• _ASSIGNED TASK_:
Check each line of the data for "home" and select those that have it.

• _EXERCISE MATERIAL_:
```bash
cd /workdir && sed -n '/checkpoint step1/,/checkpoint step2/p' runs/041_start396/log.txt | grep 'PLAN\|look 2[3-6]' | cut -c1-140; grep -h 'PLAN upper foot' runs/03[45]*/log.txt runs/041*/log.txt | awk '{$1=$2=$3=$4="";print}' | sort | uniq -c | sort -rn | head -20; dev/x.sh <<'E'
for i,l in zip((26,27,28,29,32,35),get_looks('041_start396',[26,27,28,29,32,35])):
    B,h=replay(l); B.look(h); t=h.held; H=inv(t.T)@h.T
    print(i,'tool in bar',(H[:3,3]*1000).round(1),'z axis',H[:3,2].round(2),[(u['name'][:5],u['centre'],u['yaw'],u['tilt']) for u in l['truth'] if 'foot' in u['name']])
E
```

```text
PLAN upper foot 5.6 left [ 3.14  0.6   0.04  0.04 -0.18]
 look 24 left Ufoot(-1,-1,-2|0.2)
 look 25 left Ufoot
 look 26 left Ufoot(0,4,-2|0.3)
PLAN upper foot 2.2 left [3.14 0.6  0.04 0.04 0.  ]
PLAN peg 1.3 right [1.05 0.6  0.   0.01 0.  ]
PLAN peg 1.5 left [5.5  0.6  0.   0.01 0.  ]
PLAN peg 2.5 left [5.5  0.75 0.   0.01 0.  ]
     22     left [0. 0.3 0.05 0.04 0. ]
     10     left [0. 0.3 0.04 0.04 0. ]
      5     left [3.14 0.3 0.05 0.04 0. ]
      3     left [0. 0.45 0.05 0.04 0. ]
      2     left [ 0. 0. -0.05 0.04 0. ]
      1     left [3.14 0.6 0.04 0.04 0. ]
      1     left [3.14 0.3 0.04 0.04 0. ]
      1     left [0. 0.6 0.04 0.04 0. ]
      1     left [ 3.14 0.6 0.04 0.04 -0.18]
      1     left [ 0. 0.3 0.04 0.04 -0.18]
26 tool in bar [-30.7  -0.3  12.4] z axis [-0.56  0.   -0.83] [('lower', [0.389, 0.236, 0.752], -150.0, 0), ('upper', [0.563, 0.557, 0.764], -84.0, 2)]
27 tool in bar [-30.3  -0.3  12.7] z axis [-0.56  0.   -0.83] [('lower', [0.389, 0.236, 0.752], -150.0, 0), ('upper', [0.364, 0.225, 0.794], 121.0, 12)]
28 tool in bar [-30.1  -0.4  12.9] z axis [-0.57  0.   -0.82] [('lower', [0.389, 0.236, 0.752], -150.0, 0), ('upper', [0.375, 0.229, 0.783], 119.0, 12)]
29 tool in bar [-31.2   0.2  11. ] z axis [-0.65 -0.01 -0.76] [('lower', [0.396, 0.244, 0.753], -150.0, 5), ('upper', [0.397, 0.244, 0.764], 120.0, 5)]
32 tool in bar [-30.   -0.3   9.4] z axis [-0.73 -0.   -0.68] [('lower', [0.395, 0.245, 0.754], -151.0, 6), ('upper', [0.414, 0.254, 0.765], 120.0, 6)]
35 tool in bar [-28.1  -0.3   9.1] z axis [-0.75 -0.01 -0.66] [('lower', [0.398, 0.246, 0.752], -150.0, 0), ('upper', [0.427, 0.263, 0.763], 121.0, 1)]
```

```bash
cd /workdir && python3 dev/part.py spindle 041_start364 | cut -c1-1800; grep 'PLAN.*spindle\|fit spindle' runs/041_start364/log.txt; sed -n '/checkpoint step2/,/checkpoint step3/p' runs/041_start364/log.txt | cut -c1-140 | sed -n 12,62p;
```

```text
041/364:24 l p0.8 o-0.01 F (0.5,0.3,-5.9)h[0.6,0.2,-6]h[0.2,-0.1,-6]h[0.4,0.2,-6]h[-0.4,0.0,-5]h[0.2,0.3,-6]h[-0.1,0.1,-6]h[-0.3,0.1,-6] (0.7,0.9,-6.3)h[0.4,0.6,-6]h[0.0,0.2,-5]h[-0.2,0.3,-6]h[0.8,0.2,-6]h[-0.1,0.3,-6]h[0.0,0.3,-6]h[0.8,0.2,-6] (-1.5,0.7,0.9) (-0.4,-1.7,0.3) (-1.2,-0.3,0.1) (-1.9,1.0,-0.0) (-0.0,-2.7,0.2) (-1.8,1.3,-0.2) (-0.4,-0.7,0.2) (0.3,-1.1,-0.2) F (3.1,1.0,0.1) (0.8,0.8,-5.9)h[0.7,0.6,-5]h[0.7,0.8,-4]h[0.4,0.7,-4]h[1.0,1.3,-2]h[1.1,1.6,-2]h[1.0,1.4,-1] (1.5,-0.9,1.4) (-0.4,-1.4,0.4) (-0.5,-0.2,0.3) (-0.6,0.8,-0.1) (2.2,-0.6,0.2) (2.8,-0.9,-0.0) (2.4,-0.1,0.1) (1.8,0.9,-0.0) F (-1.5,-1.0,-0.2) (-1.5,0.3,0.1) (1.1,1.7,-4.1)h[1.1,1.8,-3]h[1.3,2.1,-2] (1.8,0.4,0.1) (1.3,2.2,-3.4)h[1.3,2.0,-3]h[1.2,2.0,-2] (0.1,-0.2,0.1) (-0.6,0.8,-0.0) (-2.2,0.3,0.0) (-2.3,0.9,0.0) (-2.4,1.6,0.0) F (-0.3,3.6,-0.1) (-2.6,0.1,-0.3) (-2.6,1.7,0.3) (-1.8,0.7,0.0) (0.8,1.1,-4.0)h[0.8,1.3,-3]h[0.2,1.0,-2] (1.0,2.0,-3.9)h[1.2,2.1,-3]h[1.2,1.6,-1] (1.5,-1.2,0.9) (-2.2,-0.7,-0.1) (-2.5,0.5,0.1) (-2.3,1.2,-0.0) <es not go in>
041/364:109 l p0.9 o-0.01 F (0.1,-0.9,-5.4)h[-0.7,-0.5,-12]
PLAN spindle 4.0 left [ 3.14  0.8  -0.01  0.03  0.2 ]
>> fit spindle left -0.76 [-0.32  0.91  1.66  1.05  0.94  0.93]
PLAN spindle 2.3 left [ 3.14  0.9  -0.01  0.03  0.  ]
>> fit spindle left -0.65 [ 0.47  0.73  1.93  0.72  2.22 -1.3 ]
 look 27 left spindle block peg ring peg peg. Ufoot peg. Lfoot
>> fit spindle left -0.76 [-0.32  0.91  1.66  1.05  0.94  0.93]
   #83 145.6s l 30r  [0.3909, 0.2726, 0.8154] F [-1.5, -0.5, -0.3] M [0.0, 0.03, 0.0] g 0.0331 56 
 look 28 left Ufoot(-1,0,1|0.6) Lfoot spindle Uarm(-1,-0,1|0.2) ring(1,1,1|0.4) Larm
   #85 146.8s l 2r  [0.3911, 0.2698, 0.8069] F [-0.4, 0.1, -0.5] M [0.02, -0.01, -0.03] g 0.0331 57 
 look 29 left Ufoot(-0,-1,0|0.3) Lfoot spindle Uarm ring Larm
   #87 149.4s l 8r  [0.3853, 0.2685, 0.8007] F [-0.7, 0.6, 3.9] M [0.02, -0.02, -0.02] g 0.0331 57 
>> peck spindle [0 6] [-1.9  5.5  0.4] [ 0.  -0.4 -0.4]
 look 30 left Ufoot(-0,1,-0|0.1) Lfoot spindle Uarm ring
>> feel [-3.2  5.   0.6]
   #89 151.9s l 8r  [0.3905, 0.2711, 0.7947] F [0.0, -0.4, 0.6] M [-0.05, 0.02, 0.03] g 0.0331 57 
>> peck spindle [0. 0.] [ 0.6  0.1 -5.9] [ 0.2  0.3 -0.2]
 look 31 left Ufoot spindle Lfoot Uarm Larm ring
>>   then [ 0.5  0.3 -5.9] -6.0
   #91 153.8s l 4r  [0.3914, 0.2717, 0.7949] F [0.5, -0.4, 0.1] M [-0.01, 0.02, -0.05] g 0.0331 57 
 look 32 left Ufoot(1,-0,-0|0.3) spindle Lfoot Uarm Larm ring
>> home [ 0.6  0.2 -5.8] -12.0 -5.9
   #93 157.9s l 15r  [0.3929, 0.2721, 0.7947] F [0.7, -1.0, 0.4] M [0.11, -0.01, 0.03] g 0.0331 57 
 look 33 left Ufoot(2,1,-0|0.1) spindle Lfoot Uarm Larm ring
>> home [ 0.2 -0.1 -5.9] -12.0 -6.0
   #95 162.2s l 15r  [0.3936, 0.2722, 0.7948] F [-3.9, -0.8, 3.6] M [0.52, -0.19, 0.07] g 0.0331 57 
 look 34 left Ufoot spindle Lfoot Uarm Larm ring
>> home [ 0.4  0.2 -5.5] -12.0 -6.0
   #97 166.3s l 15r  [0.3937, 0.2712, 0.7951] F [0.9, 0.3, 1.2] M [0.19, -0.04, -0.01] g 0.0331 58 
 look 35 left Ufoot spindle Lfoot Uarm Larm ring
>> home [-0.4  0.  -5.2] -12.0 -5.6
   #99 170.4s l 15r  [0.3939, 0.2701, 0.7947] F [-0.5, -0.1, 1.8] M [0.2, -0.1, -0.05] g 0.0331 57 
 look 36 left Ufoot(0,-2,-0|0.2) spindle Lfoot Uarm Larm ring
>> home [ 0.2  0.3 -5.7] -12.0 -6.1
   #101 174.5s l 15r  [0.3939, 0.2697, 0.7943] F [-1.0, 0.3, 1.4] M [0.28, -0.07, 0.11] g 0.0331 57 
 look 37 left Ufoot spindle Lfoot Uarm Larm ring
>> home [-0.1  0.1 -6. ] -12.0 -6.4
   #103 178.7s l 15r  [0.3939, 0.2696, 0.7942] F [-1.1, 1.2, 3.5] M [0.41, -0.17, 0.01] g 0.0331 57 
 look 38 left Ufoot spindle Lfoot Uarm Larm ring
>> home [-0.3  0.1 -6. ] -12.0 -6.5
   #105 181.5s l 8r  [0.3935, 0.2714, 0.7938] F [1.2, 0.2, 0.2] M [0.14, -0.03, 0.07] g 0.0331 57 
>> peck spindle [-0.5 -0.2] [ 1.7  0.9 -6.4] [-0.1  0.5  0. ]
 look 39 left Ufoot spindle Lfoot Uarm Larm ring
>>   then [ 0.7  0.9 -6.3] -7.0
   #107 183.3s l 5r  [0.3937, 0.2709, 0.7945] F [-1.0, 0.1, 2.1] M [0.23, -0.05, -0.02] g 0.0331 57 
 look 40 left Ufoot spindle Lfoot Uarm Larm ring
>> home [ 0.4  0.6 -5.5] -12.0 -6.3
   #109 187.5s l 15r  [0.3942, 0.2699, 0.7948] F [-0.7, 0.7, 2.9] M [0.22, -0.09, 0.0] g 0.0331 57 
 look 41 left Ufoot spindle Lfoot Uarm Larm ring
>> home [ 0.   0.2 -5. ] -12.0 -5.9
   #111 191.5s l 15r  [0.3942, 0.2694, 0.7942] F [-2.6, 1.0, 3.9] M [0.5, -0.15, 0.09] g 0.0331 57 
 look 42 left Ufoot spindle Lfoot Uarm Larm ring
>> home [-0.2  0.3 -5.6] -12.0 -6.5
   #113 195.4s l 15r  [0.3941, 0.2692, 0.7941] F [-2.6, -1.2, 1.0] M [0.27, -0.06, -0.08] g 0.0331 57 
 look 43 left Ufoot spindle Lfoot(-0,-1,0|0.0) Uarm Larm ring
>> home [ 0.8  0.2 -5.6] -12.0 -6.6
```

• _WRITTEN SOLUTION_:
>> home [ 0.6  0.2 -5.8] -12.0 -5.9
>> home [ 0.2 -0.1 -5.9] -12.0 -6.0
>> home [ 0.4  0.2 -5.5] -12.0 -6.0
>> home [-0.4  0.  -5.2] -12.0 -5.6
>> home [ 0.2  0.3 -5.7] -12.0 -6.1
>> home [-0.1  0.1 -6. ] -12.0 -6.4
>> home [-0.3  0.1 -6. ] -12.0 -6.5
>> home [ 0.4  0.6 -5.5] -12.0 -6.3
>> home [ 0.   0.2 -5. ] -12.0 -5.9
>> home [-0.2  0.3 -5.6] -12.0 -6.5
>> home [ 0.8  0.2 -5.6] -12.0 -6.6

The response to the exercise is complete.